В 1956 году «Новый мир» напечатал роман В. Дудинцева «Не хлебом единым», в котором впервые осуществились некоторые новые возможности в литературной работе. Была рассказана горестная судьба изобретателя в годы сталинского террора, причем рассказана с той относительной свободой, которая доказывала, что «оттепель» все-таки наступила.

В Московском университете состоялся Всесоюзный съезд преподавателей русского языка и литературы, на котором выступили Симонов, Дудинцев и я. Бесцветная, осторожная речь Дудинцева не запомнилась мне. Потом я прочел страницы своей статьи «Белые пятна», относившиеся к трагической истории Зощенко, – прочел полностью, без редакционно-цензурных купюр, – и закончил словами: «Русская литература не может жить без правды». Симонов… О, Симонов, к моему изумлению, произнес блестящую речь, направленную против постановления ЦК 1946 года! Он резко критиковал его, он доказывал, что оно устарело, что давно пора его заменить документом, который открыл бы дорогу новым силам нашей литературы.

Был ли это смелый, искренний, решительный шаг? Не знаю. Вероятнее всего, это была ставка, и, надо полагать, поддержанная кем-то в высших сферах. Там ведь и тогда не было полного согласия. Симонов – игрок и человек не робкого десятка. Он рискнул – и в ответ услышал оглушительные аплодисменты, в которых чувствовалось даже какое-то праздничное изумление.

Выходя из университета, я поблагодарил Константина Михайловича и крепко пожал ему руку.

– Да, спасибо, – ответил он и вдруг прибавил неуверенно: – Но в зале было много беспартийных. – По-видимому, он почувствовал, что эта речь не пройдет ему даром, – и не ошибся.

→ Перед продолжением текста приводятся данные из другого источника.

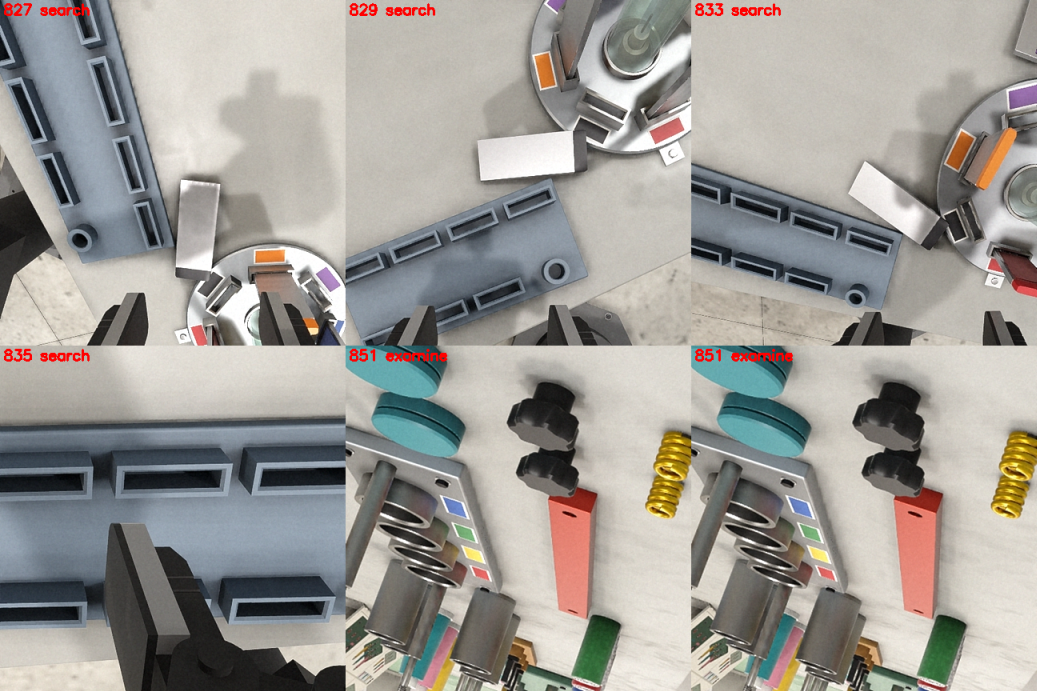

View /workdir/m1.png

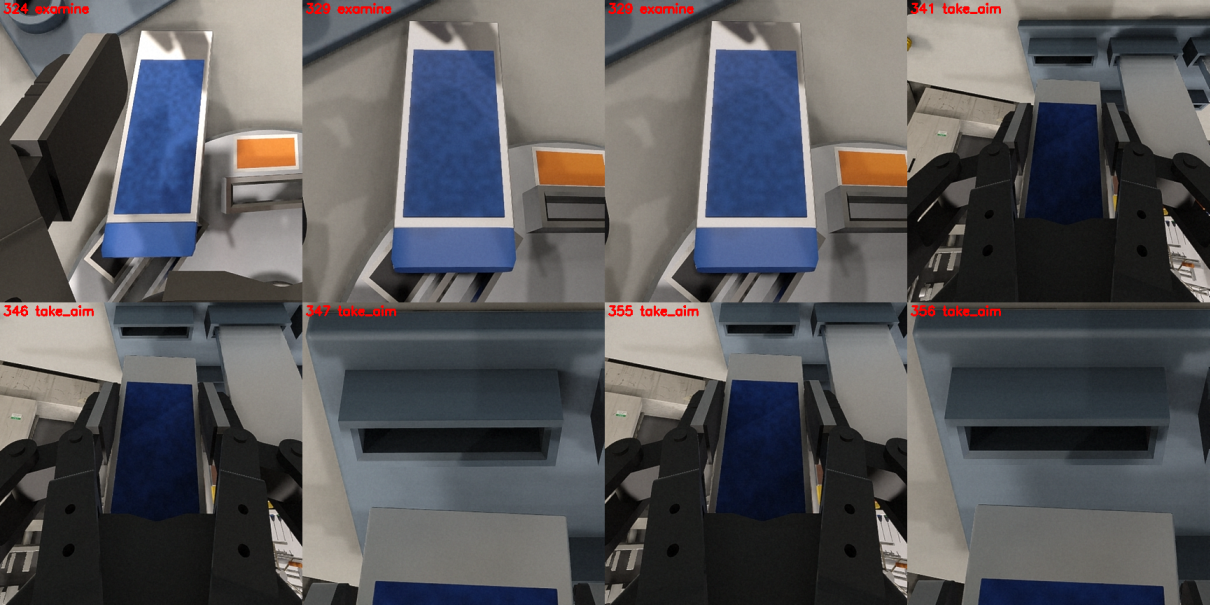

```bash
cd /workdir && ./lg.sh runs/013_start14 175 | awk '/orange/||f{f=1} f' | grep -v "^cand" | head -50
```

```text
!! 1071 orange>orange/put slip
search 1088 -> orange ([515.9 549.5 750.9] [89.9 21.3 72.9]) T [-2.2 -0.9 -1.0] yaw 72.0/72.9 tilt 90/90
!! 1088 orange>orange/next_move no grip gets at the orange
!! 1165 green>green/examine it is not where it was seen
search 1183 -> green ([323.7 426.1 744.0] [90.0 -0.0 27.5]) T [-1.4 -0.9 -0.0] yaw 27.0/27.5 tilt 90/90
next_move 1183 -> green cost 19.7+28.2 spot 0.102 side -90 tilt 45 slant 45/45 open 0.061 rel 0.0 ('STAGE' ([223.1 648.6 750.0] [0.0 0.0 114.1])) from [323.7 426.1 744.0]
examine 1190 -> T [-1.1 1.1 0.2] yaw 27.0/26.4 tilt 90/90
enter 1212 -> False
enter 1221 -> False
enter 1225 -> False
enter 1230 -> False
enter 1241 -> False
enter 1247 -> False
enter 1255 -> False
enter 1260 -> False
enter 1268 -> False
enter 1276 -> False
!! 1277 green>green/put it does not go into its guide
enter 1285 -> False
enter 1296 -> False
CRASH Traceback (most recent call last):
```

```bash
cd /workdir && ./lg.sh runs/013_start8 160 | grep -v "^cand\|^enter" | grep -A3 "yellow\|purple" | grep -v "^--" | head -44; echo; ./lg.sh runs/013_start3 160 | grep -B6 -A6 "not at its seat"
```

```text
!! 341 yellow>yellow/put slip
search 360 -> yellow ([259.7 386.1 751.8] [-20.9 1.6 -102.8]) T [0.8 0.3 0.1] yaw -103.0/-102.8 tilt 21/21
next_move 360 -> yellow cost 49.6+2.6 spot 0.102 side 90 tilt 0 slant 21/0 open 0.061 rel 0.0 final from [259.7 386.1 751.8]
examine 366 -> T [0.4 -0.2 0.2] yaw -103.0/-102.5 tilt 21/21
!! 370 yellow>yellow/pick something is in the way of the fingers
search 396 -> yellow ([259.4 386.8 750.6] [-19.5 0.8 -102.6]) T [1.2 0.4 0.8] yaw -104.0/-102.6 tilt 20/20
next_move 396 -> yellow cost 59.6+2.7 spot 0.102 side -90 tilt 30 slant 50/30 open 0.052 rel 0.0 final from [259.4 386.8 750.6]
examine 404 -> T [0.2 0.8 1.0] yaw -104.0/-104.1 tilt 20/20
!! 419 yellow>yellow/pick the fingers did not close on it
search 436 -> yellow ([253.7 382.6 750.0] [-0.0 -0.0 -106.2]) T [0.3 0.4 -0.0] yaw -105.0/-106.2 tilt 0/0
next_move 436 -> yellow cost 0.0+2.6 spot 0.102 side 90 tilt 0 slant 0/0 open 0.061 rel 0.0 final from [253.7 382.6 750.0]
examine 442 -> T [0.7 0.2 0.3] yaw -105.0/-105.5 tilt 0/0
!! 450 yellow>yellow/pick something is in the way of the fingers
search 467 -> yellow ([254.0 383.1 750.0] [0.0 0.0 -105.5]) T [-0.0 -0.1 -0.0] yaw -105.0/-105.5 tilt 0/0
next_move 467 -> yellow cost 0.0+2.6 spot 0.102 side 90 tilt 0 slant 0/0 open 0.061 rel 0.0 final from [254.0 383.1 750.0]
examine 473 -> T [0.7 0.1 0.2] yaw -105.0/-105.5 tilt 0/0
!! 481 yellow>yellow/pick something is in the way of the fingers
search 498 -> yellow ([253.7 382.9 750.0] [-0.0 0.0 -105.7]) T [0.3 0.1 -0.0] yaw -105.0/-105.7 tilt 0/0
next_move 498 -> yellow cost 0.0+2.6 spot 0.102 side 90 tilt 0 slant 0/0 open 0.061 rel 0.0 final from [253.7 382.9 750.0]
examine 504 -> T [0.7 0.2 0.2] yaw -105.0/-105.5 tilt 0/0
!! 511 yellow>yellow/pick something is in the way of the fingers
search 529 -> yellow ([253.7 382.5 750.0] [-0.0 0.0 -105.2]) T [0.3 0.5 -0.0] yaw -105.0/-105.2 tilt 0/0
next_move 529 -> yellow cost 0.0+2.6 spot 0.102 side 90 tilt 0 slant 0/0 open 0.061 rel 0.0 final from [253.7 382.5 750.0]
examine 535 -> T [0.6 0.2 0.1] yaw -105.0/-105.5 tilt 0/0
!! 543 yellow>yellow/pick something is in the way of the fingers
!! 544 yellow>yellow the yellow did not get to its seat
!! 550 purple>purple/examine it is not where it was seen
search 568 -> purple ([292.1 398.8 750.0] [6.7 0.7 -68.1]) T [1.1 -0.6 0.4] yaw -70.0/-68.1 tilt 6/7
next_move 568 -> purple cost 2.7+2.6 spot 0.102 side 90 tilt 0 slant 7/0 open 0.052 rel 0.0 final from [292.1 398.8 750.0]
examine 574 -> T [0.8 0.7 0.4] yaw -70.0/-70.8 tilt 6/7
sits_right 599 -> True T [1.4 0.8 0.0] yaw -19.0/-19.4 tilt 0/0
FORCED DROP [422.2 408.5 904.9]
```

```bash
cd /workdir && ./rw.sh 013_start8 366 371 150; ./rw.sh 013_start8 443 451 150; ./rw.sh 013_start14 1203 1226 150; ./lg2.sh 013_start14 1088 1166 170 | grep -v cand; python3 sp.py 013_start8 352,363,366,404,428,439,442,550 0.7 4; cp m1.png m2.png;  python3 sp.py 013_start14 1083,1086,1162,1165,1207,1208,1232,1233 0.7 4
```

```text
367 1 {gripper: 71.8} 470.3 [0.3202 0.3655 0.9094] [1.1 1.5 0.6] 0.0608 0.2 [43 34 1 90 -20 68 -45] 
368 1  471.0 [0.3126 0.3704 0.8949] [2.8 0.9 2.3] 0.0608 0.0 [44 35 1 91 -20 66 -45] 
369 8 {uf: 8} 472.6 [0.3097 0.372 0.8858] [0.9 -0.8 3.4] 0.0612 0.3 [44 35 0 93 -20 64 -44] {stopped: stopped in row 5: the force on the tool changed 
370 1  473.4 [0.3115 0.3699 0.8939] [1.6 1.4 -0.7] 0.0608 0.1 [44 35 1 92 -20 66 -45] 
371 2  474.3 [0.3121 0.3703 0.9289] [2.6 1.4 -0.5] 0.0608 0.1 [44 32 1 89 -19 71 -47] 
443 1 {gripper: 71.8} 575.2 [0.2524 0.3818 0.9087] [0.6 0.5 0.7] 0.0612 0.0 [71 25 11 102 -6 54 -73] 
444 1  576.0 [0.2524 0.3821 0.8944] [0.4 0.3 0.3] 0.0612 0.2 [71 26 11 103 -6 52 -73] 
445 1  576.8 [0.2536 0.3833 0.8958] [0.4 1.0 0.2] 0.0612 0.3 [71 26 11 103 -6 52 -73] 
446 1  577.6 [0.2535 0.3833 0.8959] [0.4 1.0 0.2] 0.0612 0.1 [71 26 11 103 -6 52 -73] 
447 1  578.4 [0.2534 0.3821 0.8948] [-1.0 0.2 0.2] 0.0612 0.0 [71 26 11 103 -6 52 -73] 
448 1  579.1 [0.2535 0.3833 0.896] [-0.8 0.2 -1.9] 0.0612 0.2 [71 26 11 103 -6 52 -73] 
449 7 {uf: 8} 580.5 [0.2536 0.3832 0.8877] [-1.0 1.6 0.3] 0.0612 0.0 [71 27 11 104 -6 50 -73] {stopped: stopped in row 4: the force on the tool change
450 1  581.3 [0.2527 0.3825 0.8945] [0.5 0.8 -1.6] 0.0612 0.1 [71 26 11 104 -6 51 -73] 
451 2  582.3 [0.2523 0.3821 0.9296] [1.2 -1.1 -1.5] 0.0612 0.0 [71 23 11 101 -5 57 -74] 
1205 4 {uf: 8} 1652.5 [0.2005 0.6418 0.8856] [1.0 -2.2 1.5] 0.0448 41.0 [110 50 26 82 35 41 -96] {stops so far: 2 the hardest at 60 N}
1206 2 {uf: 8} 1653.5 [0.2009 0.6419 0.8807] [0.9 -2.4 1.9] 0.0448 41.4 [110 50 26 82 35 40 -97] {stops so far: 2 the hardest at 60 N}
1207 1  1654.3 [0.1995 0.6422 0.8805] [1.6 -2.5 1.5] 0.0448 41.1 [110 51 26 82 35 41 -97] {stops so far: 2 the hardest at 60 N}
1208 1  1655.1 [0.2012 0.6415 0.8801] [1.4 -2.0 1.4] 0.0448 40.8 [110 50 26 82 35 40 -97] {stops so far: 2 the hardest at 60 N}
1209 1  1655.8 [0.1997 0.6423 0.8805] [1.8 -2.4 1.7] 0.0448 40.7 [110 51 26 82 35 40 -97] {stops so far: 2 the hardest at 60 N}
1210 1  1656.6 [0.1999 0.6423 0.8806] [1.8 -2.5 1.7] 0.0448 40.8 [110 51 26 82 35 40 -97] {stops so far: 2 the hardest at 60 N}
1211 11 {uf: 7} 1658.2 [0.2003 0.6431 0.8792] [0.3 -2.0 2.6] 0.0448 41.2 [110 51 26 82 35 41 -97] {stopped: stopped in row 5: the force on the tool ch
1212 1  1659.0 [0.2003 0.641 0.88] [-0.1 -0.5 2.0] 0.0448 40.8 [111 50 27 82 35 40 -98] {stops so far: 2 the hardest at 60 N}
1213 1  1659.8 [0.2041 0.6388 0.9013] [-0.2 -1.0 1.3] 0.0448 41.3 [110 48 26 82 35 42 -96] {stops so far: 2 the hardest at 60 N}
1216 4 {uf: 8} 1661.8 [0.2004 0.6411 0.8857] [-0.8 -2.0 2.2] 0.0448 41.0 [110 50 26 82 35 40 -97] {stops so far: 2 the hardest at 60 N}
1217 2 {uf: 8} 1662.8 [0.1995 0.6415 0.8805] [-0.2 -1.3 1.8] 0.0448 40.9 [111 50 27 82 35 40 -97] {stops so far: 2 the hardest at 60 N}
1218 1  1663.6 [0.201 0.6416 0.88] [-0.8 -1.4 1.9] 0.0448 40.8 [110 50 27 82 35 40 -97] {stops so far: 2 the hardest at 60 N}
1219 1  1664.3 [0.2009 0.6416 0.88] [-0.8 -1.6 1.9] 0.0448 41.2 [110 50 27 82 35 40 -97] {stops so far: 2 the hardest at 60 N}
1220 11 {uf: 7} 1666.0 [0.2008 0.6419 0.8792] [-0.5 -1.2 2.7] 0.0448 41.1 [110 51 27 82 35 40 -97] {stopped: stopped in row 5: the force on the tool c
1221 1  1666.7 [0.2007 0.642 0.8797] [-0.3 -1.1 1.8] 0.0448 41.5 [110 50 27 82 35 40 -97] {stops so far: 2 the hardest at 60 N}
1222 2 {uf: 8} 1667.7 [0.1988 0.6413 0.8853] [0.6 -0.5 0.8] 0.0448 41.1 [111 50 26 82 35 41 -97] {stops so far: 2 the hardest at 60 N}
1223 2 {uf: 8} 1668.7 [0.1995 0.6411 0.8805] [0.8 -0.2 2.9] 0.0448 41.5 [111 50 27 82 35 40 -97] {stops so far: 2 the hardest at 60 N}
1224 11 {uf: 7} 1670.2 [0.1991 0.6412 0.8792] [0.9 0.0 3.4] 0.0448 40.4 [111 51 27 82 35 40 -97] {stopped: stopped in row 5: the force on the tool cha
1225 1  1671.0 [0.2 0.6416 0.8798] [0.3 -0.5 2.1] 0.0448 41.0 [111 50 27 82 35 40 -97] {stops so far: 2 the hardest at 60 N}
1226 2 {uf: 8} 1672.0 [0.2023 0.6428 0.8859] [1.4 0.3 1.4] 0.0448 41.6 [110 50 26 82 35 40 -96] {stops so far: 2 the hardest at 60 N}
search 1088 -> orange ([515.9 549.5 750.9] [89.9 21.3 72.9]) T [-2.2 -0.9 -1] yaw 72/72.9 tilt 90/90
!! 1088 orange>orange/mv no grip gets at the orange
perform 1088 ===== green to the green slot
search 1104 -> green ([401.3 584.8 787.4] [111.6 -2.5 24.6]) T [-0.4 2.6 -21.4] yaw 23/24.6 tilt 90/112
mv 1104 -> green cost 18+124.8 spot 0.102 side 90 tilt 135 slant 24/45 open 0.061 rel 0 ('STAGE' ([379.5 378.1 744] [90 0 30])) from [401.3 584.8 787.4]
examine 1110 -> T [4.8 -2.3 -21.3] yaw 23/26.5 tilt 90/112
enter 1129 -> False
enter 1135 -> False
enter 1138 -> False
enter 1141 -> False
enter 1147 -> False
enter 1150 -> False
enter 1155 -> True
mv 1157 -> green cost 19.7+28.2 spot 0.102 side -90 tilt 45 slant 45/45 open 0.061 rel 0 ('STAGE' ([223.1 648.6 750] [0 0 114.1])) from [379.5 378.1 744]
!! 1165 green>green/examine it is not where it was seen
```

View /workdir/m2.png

В Отделе культуры ЦК под руководством Д. Поликарпова состоялось совещание, на котором была принята резолюция, осуждавшая наши выступления. Дудинцева корить было не за что, меня, как беспартийного, тоже можно было наказать только вербально, а Симонову, кажется, основательно влетело, потому что он года на три скрылся в Ташкент, где ему пришлось вновь доказывать беззаветную преданность, выступая на заводах и хлопковых полях.

Однако атмосфера «оттепели» устояла, и не удивительно, что, гуляя по переделкинским улицам, мы – Казакевич, Алигер и я – стали «играть» в возможность будущего альманаха. Как его назвать? Каков должен быть его объем? Как подать эту идею на секретариате, в парткоме? Кто даст деньги? Вскоре все это было перенесено на бумагу, а еще через месяц-другой обсуждалось в Союзе и – вопреки надуманным вопросам: «Кому это нужно?» или даже: «Зачем вам это нужно?» – было принято1.

Казакевич согласился быть главным редактором, с оговоркой, что на титульном листе он таковым назван не будет. Он не боялся ответственности, но намеревался на равных правах делить ее с нами. Редколлегия составилась из М. Алигер, А. Бека, А. Котова, К. Паустовского, В. Рудного, В. Тендрякова и меня. А. Котов был приглашен как директор издательства «Художественная литература», которое предполагало публиковать альманахи. Он был дружески настроен, приветствовал нашу затею и помогал нам, пока ему не приказали мешать.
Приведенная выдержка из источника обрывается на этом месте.